Seventy years ago today, the United States dropped the atomic bomb on Hiroshima beginning the Atomic Era. The attacks on Hiroshima and Nagasaki 3 days later remain the only use of nuclear weapons in war. Did the Bomb end the war, or did the late entry into the war against Japan by the Soviets end it? I don't know. I must admit that I agree with the historian Francis Pike who says that it's hard to imagine any American President of any party deciding differently after enormously high American casualties at Tarawa, Okinawa, and Iwo Jima where the Japanese defenders fought tenaciously, and facing the prospect of an invasion of the Japanese homeland.

And yet, the use of so terrible a weapon on a civilian population is hardly something to be proud of. The Atomic bombs were the culmination of the indiscriminate bombing of civilian targets by all sides throughout the War. The firebombing of Tokyo in March of 1945 by American B-29s under the command of General Curtis LeMay was the single deadliest raid of the War killing more people than the raids on Dresden, and Hiroshima. The point of all of these raids (including those by Hitler over Warsaw, Rotterdam, and Britain) was terror. Their strategic value was minimal. The point of all of them was to frighten and demoralize populations into surrender. Frequently they had the opposite effect, hardening the resolve of populations to resist. The real motivation behind such attacks despite elaborate strategic reasoning in official statements was revenge.

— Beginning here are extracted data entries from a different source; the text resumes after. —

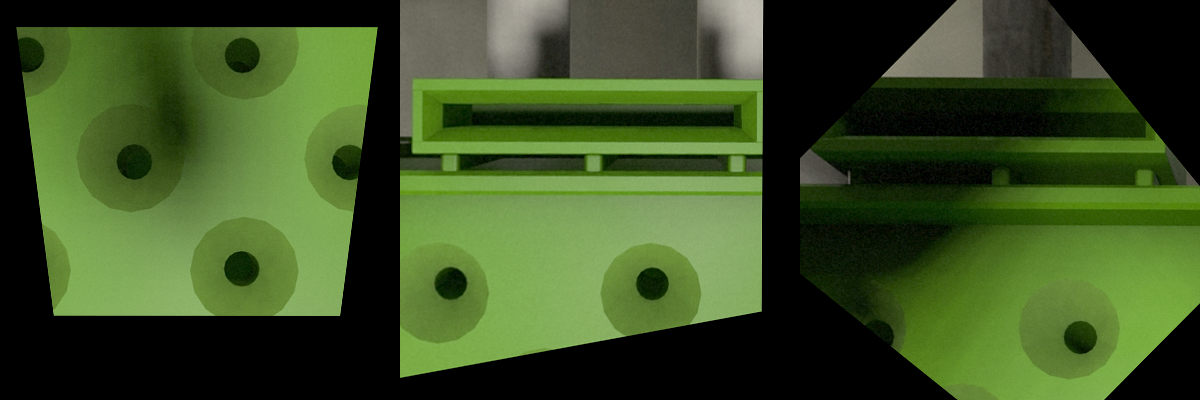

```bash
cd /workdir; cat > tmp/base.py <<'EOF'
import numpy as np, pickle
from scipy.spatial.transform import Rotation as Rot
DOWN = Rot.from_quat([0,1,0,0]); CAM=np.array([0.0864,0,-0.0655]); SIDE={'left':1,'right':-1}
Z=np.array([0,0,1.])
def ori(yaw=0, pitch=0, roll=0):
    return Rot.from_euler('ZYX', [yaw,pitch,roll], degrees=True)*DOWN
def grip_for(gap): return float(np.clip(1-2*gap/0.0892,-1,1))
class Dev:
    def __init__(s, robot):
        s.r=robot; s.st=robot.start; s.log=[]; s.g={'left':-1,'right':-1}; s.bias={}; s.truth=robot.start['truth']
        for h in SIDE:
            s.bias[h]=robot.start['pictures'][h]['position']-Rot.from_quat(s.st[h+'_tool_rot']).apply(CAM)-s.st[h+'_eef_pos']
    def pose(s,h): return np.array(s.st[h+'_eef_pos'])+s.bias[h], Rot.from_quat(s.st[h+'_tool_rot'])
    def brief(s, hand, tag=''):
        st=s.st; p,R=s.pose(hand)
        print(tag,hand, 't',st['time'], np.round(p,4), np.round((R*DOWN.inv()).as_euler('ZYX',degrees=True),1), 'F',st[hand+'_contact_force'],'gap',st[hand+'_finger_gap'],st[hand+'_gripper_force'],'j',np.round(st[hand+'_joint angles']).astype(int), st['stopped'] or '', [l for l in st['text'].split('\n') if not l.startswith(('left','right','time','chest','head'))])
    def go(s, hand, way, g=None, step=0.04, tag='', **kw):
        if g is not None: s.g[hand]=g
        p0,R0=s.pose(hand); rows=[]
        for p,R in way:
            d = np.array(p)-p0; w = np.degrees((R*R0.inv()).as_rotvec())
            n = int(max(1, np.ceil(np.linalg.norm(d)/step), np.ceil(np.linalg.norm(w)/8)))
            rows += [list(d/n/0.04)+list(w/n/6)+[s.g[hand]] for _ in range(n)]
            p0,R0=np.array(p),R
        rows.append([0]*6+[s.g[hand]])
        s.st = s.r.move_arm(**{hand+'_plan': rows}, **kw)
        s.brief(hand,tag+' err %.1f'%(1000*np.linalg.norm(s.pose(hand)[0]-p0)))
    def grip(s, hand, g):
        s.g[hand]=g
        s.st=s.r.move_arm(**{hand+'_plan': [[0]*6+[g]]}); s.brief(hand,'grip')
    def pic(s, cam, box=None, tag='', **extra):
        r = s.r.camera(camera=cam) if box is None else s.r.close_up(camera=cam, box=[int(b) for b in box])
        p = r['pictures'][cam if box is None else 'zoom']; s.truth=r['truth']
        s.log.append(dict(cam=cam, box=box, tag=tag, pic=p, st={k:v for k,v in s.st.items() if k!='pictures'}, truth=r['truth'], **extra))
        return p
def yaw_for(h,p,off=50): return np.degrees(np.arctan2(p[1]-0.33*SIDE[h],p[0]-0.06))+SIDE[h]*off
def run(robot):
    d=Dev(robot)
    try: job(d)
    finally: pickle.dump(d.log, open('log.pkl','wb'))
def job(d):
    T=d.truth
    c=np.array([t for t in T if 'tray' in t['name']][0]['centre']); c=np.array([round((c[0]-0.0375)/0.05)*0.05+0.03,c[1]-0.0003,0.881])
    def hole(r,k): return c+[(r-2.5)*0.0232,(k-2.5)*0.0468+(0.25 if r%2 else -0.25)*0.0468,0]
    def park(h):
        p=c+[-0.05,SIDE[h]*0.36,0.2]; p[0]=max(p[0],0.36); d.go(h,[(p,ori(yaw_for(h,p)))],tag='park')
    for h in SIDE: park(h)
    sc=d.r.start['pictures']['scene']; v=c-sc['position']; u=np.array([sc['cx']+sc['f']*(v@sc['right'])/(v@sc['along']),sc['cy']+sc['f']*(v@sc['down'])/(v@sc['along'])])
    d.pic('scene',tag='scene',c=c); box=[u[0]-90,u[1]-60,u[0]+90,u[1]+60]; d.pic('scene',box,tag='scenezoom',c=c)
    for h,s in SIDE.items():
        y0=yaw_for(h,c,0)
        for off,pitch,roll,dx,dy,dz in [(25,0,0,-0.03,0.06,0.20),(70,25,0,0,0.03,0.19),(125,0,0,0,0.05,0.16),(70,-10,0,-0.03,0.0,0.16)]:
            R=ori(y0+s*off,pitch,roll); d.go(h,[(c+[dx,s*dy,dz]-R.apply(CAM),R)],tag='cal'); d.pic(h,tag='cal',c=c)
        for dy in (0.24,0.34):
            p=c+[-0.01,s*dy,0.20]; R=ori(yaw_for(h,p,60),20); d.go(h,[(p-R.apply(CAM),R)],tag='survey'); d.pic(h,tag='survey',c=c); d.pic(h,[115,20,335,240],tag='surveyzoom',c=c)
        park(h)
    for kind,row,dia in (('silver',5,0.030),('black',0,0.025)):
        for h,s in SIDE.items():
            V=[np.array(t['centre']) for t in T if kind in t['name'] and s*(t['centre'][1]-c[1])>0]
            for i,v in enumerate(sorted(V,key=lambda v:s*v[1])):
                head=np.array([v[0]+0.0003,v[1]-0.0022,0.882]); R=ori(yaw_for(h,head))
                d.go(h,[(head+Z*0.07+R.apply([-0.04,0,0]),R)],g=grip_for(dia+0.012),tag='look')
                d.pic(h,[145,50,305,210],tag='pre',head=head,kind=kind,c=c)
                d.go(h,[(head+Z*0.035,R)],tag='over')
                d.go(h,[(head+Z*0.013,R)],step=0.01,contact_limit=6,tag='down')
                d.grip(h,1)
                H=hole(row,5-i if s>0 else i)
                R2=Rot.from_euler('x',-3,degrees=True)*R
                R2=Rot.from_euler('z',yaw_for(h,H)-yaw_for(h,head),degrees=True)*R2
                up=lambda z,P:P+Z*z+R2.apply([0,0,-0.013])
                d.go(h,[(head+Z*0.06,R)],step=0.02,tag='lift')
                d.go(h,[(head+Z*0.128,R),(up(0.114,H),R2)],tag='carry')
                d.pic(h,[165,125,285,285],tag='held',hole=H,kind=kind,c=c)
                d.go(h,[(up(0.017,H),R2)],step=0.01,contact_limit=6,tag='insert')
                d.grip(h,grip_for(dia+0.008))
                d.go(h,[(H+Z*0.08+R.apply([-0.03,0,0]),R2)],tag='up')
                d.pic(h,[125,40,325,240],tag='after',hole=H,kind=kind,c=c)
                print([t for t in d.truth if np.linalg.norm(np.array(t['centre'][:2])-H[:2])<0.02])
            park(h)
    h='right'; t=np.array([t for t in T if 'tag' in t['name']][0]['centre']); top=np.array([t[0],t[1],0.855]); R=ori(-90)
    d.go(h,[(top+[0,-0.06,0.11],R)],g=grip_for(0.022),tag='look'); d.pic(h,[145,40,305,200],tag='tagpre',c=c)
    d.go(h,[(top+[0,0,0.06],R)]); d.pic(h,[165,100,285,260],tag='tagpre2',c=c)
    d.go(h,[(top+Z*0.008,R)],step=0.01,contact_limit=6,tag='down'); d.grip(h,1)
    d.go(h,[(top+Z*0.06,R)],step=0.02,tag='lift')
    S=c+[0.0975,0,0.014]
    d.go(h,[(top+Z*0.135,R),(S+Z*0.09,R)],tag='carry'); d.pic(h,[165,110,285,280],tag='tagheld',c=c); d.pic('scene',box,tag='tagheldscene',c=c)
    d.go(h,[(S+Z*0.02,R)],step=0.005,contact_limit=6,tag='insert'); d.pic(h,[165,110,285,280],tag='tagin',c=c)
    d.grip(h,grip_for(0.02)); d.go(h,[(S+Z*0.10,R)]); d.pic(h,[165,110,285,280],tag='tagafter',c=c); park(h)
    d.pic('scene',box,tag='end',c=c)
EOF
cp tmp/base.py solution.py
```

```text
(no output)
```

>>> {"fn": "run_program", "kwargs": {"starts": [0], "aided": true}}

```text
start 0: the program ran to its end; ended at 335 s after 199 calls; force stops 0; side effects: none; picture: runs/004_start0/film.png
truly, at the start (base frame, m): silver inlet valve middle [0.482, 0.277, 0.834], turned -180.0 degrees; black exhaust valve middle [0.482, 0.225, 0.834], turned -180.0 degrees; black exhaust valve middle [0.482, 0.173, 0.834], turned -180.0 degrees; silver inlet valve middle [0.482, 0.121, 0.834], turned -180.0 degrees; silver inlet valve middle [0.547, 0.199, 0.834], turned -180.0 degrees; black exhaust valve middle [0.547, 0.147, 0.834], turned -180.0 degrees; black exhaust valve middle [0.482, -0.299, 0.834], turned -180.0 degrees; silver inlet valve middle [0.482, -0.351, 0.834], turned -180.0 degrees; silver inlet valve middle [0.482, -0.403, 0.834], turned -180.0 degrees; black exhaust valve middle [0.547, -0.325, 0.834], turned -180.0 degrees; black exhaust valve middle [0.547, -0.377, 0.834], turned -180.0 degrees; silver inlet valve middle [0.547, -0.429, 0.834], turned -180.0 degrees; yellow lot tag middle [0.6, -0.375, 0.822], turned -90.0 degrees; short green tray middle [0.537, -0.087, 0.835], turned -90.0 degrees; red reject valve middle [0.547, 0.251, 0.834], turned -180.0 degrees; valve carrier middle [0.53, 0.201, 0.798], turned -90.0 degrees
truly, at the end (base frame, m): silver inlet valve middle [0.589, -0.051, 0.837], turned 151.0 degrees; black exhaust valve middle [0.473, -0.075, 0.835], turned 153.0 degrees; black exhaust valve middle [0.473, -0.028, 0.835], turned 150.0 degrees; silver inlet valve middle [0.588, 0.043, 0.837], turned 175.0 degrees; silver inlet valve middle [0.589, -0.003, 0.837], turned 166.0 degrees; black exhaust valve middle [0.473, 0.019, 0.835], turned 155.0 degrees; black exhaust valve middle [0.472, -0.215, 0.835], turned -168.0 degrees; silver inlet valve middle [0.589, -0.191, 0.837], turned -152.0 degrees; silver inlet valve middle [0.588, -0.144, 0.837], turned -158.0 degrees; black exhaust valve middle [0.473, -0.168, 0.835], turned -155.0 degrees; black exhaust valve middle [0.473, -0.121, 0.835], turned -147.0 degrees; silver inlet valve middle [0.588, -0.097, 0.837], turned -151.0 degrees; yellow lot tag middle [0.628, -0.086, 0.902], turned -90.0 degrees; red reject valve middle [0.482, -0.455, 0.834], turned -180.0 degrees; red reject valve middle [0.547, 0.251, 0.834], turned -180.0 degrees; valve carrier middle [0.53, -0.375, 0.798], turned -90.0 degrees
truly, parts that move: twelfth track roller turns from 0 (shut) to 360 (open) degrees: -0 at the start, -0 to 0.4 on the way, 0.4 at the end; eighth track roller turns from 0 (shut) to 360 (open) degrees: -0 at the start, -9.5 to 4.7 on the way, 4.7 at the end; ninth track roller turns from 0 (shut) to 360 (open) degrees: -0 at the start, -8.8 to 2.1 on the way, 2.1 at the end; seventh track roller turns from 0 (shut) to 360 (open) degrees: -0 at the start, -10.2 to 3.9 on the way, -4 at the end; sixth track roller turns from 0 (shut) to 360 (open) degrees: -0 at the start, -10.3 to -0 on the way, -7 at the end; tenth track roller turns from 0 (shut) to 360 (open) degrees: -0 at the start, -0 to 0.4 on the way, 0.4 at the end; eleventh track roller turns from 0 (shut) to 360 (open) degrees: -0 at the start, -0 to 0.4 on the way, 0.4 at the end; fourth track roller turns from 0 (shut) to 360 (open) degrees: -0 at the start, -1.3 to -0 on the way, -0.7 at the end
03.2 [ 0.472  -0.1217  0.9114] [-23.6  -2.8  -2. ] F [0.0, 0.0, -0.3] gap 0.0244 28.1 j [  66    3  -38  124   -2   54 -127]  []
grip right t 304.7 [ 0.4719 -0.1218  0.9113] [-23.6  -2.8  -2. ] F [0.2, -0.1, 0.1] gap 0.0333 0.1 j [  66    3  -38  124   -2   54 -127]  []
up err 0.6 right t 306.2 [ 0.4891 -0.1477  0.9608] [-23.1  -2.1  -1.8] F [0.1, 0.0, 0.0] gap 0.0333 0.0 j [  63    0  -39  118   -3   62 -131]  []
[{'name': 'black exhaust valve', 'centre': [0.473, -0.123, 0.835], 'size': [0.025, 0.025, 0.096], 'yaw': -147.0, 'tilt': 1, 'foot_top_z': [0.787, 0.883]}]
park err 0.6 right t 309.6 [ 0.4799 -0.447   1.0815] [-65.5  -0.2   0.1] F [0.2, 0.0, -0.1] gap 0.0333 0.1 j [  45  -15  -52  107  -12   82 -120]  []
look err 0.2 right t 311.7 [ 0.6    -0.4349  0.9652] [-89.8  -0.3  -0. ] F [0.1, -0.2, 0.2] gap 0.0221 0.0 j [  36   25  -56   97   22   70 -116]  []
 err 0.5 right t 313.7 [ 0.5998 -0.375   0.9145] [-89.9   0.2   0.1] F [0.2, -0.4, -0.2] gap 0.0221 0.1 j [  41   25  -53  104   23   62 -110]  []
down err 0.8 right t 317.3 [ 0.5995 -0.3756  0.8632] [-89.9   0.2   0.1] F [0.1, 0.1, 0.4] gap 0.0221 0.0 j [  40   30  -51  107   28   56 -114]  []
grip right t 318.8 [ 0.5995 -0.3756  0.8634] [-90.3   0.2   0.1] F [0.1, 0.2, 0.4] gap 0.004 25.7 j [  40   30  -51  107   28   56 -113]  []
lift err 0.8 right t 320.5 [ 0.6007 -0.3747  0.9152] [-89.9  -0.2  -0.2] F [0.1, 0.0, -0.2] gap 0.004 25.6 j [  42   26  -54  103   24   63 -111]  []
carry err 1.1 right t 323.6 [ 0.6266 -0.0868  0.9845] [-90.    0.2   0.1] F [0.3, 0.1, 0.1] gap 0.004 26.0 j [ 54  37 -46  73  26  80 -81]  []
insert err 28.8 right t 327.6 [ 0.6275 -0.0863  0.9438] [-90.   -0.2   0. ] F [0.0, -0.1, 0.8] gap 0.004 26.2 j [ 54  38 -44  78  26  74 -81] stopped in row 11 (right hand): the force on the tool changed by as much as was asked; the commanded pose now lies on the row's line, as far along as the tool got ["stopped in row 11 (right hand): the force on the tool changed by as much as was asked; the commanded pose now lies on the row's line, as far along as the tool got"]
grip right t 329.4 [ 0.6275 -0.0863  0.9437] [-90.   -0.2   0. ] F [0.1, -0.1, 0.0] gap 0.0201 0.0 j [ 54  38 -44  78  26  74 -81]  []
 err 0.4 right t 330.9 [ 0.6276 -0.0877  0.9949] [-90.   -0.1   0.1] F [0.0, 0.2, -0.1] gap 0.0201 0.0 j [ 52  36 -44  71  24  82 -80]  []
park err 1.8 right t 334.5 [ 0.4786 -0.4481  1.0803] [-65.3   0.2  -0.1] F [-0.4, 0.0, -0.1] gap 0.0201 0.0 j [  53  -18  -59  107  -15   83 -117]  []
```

The central role of nuclear weapons today as mutual blackmail among nations is the legacy of not only the raids on Hiroshima and Nagasaki, but the whole policy of targeting civilians by the Axis and Allies during World War II. With the end of the Cold War, the situation has become even more dangerous, not less. The single greatest threat to everyone is the prospect of such weapons coming into the hands of non-state actors like terrorist organizations or crime syndicates. Almost as big a threat is the potential use of such weapons in long running and volatile conflicts like that between India and Pakistan, or just about any of the many conflicts in the Middle East. We are living with the legacy of a series of Faustian bargains made between 1940 and 1945, a stalemate created by weapons too destructive to use.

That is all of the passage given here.